La casa natale di Lucia, una dei 3 veggenti di Fatima
la maison de Lucie, une des 3 voyants de Fatima
















dimanche 11 octobre 2015

Est-ce qu’on peut voyager ou non ?????




Est-ce qu’on peut voyager ou non ?????
Ces jours-ce je reprends la route. Lundi, je suis allé à Bouar, à 250 km de Bozoum. Les routes, vers la fin de la saison des pluies, empirent ...
A Bossemptélé, à 87 km de Bozoum, je trouve quelques centaines de camions bloqués dépuis près de deux semaines en raison des combats à Bangui. Dans les prochains jours les Casques Bleus vont essayer de descendre à Bangui, mais il y a trop de barrières faites par les antibalaka qui raquettent et  attaquent les camions pour les piller...
Je vais à Bouar, car il y a la Session Pastorale Diocésaine annuelle de toutes les paroisses. Autour de l'évêque, nous discutons, nous présentons la situation de chacune des 12 paroisses dans un diocèse qui fait 300 km de large et 250 de long ...
C'est un très beau moment d'échange, de fraternité, de travail, mais aussi de joie, un moment très intense pour la Foi et la Passion pour le pays et pour les gens qui nous sont confiés.
Nous concluons mercredi avec une belle célébration, dans laquelle nous confions à la Vierge du Rosaire nos travaux, nos rêves, nous espoirs que le pays puisse se relever.
Jeudi, je dois voyager pour descendre à Bangui.
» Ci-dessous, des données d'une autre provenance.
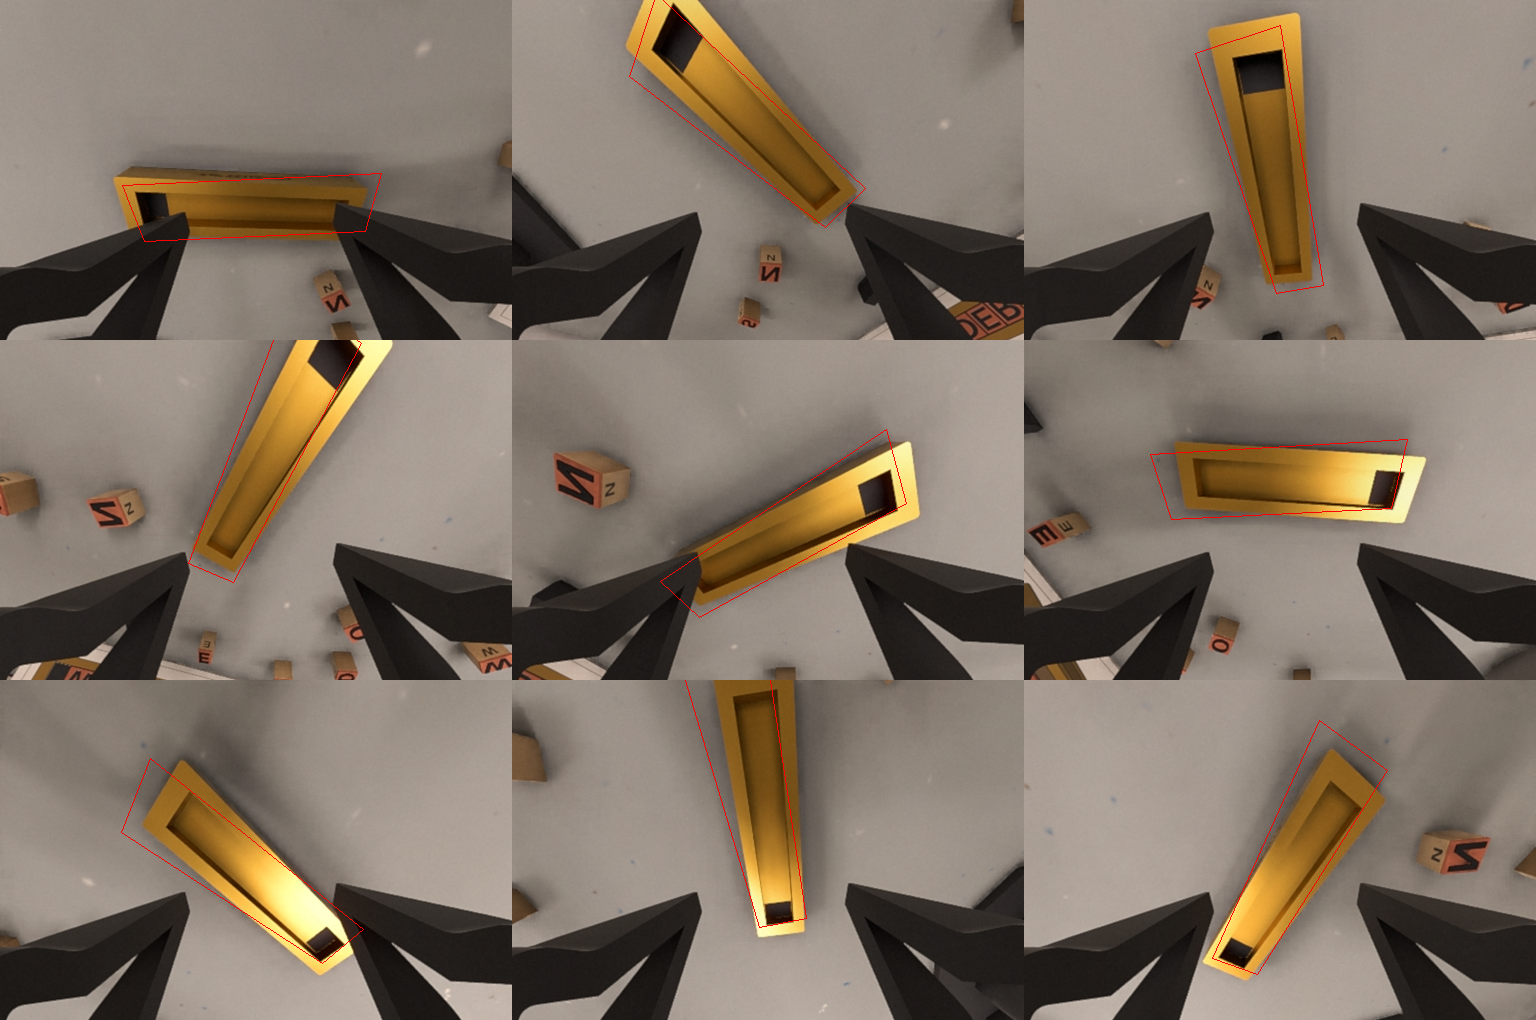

La route est encore impraticable: le mardi, les soldats de Nations UNIES ont essayé d'enlever les barrières des anti-Balaka, mais le convoi a été attaqué et il y eu des morts et des blessés. Je crains que, pour un certain temps la route de Bangui est susceptible de rester fermée!
Jeudi matin je trouve miraculeusement une place sur l'avion Bouar-Bangui pour moi et Ludmila (la dame de Prague, de l'Association SIRIRI, qui a travaillé pour la formation des enseignants. A la maison, elle a  16 petits-enfants qui l'attendent, et ne peut pas tarder !!!).
Nous volons avec avion de l'UNHAS (une agence des Nations unies) sur lequel il ya beaucoup d'employés d'ONG, qui sont bloqués depuis deux semaines dans les différentes bases disséminées à travers le pays.
Après un arrêt à Berberati, vers une heure nous arrivons à Bangui. Il y a beaucoup de tension, et des queues d'attente devant les stations d'essence: avec la route bloquée, il devient très difficile de trouver les produits de base nécessaires pour vivre ...
Le vendredi matin, je repart avec l'avion vers Douala, au Cameroun, pour continuer le samedi soir pour Paris et Lisbonne, où je suis invité par les amis de l'Aide à l'Eglise en Détresse pour présenter  un témoignage sur la Cantrafrique ....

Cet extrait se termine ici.